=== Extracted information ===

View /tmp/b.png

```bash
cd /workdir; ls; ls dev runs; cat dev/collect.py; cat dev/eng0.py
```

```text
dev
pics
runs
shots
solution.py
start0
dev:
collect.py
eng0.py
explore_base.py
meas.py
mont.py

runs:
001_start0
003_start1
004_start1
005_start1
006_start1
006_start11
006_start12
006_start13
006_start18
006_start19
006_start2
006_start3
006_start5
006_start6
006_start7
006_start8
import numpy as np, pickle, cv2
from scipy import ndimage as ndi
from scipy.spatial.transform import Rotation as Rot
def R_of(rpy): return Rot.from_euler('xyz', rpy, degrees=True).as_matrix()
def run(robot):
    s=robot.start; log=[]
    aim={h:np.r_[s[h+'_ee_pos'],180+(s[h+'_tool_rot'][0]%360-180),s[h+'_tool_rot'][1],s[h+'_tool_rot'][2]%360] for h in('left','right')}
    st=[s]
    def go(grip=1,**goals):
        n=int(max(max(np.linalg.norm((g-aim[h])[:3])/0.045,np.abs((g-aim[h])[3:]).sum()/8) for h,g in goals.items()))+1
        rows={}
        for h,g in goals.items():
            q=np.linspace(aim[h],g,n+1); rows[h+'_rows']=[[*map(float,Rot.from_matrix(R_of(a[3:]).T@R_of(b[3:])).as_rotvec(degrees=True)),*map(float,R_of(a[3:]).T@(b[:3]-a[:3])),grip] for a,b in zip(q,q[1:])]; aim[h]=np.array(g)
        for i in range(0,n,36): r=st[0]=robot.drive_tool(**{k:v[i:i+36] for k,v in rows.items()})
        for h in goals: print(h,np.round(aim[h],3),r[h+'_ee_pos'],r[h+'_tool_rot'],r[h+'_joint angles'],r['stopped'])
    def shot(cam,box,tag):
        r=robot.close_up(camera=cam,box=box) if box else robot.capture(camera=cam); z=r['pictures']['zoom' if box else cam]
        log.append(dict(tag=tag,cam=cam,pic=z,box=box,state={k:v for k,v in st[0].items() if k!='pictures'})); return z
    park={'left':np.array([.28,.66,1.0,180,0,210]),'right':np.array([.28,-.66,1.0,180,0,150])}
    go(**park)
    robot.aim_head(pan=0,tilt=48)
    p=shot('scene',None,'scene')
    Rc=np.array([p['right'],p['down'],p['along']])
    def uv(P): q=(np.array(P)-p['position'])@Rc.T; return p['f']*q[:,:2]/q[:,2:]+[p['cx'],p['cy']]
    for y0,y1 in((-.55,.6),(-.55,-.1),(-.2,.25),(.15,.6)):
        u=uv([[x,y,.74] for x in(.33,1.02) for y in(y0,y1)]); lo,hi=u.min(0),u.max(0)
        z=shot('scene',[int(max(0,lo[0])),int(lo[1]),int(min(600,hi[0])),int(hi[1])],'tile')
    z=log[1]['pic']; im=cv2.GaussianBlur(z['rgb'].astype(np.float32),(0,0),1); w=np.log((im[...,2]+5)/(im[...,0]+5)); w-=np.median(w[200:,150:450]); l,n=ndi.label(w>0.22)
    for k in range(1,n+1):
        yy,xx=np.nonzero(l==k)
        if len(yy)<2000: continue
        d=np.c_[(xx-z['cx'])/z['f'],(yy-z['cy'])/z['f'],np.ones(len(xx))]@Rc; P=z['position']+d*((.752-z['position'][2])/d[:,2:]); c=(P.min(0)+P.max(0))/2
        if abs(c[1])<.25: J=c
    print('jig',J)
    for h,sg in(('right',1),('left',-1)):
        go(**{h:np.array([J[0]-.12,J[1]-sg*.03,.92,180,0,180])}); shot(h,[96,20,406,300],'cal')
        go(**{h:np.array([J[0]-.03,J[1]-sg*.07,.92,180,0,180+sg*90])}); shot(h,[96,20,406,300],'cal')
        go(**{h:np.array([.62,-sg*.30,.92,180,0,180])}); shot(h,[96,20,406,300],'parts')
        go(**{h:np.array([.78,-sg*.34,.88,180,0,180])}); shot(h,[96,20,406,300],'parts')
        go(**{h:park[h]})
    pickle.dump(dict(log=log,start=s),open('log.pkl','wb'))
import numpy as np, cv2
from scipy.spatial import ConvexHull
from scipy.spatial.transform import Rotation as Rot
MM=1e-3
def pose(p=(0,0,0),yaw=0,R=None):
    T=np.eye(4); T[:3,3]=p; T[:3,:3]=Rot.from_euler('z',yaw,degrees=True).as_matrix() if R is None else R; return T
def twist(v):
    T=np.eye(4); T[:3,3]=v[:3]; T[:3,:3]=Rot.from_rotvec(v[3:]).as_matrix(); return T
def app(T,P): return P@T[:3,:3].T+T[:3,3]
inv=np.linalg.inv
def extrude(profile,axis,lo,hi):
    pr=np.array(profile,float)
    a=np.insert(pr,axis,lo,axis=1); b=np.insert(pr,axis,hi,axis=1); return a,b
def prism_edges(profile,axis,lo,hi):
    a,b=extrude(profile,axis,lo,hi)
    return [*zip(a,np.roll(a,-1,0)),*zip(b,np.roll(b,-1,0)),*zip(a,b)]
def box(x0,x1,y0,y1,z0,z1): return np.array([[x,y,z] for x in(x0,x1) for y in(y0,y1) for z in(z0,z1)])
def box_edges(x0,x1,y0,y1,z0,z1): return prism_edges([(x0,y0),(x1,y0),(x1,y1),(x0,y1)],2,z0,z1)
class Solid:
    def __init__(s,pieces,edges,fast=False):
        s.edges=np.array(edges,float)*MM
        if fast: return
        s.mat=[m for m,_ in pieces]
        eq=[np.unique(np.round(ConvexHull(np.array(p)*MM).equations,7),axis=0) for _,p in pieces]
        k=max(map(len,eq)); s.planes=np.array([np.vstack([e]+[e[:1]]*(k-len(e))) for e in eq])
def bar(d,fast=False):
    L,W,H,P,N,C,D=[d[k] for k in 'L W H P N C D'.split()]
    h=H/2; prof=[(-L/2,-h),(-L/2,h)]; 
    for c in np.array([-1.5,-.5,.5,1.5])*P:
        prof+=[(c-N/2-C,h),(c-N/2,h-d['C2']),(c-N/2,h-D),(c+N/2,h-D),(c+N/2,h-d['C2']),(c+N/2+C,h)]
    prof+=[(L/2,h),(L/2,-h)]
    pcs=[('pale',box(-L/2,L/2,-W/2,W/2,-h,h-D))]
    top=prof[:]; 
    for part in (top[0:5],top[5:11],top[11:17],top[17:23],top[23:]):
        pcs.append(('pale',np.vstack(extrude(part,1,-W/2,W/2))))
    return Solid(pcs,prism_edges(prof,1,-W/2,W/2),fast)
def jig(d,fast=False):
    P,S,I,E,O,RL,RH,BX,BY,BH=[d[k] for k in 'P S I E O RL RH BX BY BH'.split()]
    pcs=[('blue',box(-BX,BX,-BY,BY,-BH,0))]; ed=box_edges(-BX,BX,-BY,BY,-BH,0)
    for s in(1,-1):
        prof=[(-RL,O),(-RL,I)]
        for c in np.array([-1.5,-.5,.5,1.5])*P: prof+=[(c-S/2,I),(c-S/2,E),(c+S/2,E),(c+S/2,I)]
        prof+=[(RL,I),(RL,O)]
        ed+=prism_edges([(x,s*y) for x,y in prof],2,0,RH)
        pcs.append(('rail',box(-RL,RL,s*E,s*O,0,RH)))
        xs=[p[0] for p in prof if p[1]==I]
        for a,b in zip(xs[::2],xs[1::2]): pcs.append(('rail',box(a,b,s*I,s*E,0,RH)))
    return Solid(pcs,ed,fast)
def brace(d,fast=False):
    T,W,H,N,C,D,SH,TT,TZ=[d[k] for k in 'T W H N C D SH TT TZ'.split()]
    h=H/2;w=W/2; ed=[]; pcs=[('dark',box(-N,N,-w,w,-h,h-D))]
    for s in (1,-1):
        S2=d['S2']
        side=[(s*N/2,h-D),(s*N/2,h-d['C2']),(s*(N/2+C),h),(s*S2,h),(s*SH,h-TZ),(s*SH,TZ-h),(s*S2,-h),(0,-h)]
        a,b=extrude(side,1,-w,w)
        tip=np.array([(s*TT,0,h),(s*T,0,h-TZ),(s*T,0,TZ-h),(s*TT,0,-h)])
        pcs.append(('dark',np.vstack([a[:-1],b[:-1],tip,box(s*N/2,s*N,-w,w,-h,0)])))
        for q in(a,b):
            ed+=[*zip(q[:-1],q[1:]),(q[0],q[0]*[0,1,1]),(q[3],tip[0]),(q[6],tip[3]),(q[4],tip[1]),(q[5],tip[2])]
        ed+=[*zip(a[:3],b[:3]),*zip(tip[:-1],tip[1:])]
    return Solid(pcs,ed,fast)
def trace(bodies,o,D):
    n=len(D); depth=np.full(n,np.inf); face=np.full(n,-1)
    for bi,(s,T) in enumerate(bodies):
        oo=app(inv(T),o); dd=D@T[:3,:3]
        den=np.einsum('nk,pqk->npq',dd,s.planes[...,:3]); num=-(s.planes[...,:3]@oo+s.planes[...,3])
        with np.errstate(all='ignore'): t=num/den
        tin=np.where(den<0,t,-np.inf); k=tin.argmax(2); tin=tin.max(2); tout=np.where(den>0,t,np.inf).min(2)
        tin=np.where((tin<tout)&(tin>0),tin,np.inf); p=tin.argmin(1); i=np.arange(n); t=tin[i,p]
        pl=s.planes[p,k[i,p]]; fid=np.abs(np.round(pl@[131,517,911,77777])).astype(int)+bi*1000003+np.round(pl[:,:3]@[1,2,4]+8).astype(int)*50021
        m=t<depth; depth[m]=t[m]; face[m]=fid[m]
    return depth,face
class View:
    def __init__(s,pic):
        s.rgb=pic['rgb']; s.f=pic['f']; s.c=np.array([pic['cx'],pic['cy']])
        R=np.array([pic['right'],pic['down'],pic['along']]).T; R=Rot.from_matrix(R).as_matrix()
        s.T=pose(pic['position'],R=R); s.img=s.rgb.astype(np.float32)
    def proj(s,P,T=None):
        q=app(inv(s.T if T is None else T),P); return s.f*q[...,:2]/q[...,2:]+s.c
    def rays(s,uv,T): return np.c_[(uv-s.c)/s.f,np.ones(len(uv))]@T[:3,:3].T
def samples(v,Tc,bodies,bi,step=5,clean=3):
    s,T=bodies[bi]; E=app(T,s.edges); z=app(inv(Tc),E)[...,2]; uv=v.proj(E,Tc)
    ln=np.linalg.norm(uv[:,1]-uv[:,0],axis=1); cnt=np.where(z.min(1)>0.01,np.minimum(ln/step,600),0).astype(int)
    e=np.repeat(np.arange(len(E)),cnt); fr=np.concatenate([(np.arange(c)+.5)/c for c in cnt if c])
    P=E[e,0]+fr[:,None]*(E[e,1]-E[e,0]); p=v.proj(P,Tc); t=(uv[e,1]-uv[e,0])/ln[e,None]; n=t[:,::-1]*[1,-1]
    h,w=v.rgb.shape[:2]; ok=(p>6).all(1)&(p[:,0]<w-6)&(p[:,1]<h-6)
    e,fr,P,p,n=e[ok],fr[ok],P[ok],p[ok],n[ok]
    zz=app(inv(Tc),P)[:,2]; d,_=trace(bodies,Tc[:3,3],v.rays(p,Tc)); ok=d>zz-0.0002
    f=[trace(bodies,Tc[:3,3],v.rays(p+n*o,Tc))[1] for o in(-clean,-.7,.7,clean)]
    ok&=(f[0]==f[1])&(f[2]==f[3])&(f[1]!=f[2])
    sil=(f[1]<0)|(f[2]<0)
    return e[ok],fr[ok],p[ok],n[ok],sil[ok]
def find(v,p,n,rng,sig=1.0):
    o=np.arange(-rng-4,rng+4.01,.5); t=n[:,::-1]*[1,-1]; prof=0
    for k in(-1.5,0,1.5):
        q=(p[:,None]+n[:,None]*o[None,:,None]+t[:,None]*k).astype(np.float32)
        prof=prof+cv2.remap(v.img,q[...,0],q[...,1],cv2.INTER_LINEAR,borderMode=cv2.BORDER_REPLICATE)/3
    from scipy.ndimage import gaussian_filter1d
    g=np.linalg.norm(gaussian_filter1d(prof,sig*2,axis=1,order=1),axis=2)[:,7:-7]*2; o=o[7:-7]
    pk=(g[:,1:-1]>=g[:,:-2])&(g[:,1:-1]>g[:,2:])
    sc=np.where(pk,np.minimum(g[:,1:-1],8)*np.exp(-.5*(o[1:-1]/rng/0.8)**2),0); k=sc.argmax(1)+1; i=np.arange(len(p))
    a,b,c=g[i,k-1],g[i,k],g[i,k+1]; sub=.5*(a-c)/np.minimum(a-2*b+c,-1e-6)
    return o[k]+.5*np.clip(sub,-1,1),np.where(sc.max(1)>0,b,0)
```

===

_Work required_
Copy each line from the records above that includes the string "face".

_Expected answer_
    n=len(D); depth=np.full(n,np.inf); face=np.full(n,-1)
        m=t<depth; depth[m]=t[m]; face[m]=fid[m]
    return depth,face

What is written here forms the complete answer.